As she came back over the gravel, Leocadia saw Thomas the Warrior sitting under his Medusa, in the flower bed.

“Wait, mademoiselle.”

“Everyone talks to me now,” she said.

“You have been there.”

“There. Where?”

“What did you see?” asked Thomas. He was elderly and gnarled and his voice was cracked.

“What could I see? Some deserted buildings.”

“Once full,” said Thomas the Warrior.

“Gone in a night,” said Leocadia.

Did she imagine it? Was the tongue of the Medusa longer?

“You must understand. In your great-grandfather’s time. The doors were all shut. The inmates packed in for the night. But in the morning, all the lunatics had gone.”

He stopped. He looked like old men from her childhood. This annoyed her. She said, “Aren’t we all lunatics?”

“Oh, no, mademoiselle. You are only mad.”

“What’s the difference?”

“One day you’ll know. Or perhaps not.”

“Tell me anyway,” she said, “about the madhouse.”

“They vanished,” he said, “But not the warders. There were twenty of those. I can see them now – in my mind. All were found dead. Some were in corners and some pressed up against the ceiling like flies, stuck fast. Can you see it, too?”

“Dead,” she said.

“Yes, mademoiselle.”

“How?”

“They drowned. And they were drunk to a man. Drunk and drowned.”

“But meanwhile,” she said, “these may be lies. Why did you tell me?”

“You asked.”

“That’s no reason.”

“True. I told you so that you can see all the way around the great circle, of which you are now a part. My congratulations.
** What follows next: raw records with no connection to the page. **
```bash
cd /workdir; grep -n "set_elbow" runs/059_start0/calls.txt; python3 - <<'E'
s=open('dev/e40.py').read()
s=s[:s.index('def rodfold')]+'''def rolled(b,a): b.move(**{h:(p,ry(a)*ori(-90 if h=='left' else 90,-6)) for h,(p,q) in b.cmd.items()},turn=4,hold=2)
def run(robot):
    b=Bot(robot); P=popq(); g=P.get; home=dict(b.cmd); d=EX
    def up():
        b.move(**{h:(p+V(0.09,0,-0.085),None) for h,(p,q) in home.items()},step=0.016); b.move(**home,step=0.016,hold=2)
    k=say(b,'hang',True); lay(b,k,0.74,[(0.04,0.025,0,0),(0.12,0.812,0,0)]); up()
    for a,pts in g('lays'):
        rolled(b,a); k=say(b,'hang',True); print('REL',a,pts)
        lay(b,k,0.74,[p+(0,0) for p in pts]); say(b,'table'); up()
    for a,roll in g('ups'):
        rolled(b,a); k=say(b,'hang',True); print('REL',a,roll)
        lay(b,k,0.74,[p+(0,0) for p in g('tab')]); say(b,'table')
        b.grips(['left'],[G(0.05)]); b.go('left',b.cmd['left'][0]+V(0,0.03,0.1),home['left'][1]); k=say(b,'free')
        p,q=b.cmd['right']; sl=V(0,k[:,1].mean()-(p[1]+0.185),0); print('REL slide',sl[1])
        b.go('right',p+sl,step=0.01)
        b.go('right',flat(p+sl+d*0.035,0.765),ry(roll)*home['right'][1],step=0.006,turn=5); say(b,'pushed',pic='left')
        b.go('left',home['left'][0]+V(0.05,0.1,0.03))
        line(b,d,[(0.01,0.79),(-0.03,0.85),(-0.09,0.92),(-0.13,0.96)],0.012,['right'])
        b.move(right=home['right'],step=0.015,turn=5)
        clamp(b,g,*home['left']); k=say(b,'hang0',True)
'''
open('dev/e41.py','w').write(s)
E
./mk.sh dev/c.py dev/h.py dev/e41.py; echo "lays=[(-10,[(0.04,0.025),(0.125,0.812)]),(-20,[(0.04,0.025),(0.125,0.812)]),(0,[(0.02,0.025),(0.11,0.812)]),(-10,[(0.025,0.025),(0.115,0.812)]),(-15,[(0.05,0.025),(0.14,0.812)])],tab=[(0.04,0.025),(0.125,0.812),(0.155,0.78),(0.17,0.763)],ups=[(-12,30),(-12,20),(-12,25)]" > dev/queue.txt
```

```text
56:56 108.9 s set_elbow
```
Now you’re one of us.”

“No,” said Leocadia.

“Then,” said Thomas, “what are you?”

He rose and came to soldierly attention as she walked away.

The new canvases were gone. That must be the doing of Van Orles, his repayment.

The rest of her equipment – paints, brushes, knives, and rags – were still there. Even the easel. Even the brown bottle with the penguin.

Penguin Gin, it eases pain.

Nothing to paint on.

Her frustration was boiling and immense.

In one of her notebooks – on the surface of which it would be impossible to apply paint – she wrote down what the spider man had said to her, and the words of Thomas. But not what she had seen in the window, the maiden with orange marmalade hair.

Penguin Gin, Penguin Gin, drink it up –

She poured vodka slowly.

The walls of the Residence seemed to be breathing. The gray screens of them must try to shift, and other barriers pass behind them, through them …

Beyond the window, in the sunset, the madhouse flamed.

Drunk and drowned.

She could hear the screaming, and it was night. And she knew, if she left the bed and walked to the door, it would be open. An oversight, an act of malice.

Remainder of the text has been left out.